Ataque a mesquita em Kuchlak (Paquistão) deixou quatro vítimas - Banaras Khan/AFP
Ataque a mesquita em Kuchlak (Paquistão) deixou quatro vítimas Imagem: Banaras Khan/AFP

Da EFE, em Islamabad (Paquistão) e Cabul (Afeganistão)

16/08/2019 13h54

Um irmão do líder dos talibãs, o mulá Haibatullah, morreu hoje em uma explosão em uma mesquita do Paquistão, na qual também faleceram outras três pessoas, poucos dias depois de a formação insurgente e os Estados Unidos aceitar a assinatura de um acordo para buscar uma saída ao conflito no Afeganistão, segundo informaram fontes insurgentes e policiais.

A explosão aconteceu em uma mesquita situada em Kuchlak, a cerca de 25 quilômetros de distância de Quetta, disse à Agência Efe uma fonte do quartel central da polícia da cidade, Muhammed Furqan.

"Quatro pessoas morreram e outras 22 ficaram feridas na detonação de uma bomba improvisada", indicou Furqan.

Segundo a fonte, a bomba estava escondida no local desde onde o ímã dirigia a reza das sextas-feiras. "O ímã Hafiz Ahmadullah também faleceu", precisou Furqan.

O porta-voz talibã, Zabihullah Mujahid, confirmou em mensagem no Twitter a morte do ímã Ahmadullah, que foi identificado como o "irmão" do líder dos talibãs, e informou que "outros líderes" também morreram no atentado.

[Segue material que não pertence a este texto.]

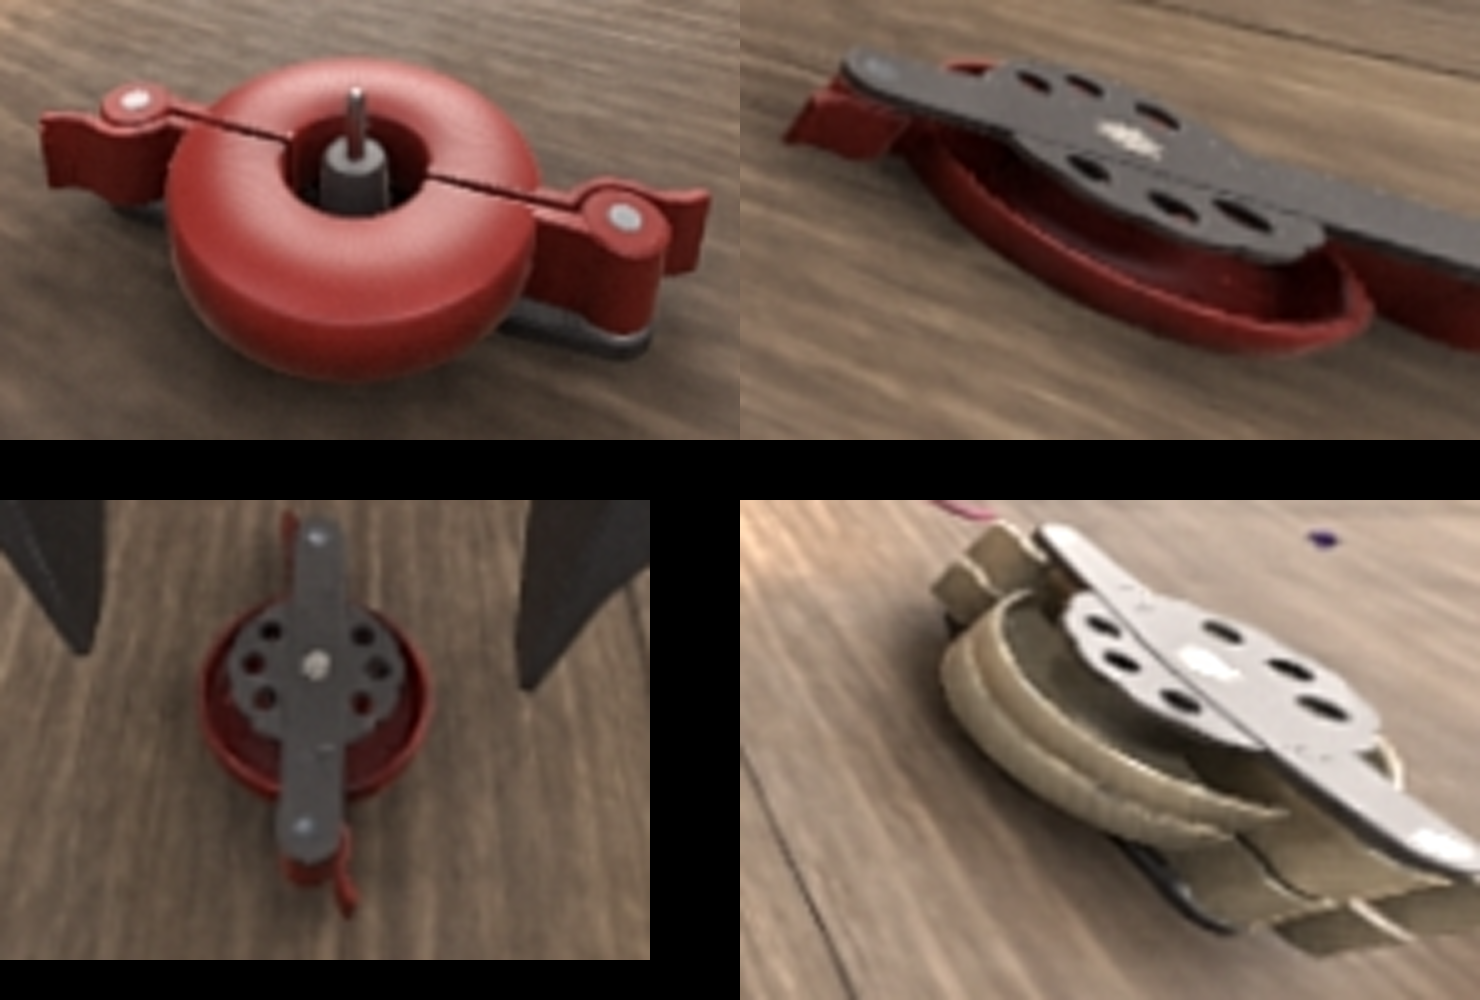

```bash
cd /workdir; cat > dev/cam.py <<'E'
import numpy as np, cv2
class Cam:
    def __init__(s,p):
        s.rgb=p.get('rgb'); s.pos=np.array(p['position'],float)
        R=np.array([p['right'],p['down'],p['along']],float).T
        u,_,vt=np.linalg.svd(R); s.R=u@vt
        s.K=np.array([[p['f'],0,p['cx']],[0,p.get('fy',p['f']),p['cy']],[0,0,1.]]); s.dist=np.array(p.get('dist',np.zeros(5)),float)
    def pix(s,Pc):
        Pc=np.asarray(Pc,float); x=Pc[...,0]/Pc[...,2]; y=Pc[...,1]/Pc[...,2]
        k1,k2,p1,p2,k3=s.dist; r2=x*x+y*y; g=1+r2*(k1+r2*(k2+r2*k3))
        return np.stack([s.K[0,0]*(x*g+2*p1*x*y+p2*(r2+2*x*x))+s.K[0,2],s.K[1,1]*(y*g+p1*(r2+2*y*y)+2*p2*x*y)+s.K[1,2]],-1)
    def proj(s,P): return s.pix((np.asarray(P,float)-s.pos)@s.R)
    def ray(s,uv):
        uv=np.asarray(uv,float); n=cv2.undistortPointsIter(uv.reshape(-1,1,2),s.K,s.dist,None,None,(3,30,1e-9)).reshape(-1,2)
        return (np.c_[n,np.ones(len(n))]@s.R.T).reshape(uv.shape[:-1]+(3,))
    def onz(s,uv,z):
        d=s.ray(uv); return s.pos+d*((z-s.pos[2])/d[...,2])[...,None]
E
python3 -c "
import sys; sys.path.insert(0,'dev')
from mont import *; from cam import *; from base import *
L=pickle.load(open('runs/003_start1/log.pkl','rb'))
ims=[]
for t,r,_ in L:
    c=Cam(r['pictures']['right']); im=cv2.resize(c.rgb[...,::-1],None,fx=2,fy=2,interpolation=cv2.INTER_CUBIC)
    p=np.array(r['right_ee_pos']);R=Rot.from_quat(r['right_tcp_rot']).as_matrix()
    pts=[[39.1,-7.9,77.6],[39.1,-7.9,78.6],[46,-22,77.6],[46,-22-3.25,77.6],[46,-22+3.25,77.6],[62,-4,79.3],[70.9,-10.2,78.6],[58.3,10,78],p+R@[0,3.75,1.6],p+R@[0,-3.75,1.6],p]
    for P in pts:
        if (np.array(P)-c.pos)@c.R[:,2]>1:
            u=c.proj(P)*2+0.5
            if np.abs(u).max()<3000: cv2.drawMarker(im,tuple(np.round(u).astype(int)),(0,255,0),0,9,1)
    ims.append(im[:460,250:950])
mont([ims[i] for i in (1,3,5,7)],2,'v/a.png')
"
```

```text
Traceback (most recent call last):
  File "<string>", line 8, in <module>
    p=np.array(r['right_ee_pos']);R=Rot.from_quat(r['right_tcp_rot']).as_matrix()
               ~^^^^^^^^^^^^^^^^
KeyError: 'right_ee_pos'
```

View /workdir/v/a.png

Nenhuma formação reivindicou por enquanto a autoria do ataque, que acontece depois que na terça-feira os talibãs anunciaram ter alcançado um acordo com os Estados Unidos para buscar uma saída a quase duas décadas de conflito no Afeganistão.

No entanto, o grupo insurgente disse que ambas as partes ainda deverão se reunir após consultas finais e a assinatura desse documento será feita diante de fiadores internacionais.

A principal reivindicação dos talibãs, durante uma série de negociações realizadas em Doha, é alcançar um acordo sobre a retirada das tropas estrangeiras do Afeganistão, enquanto os EUA procuram garantias para que o país não volte a se transformar em um refúgio para terroristas.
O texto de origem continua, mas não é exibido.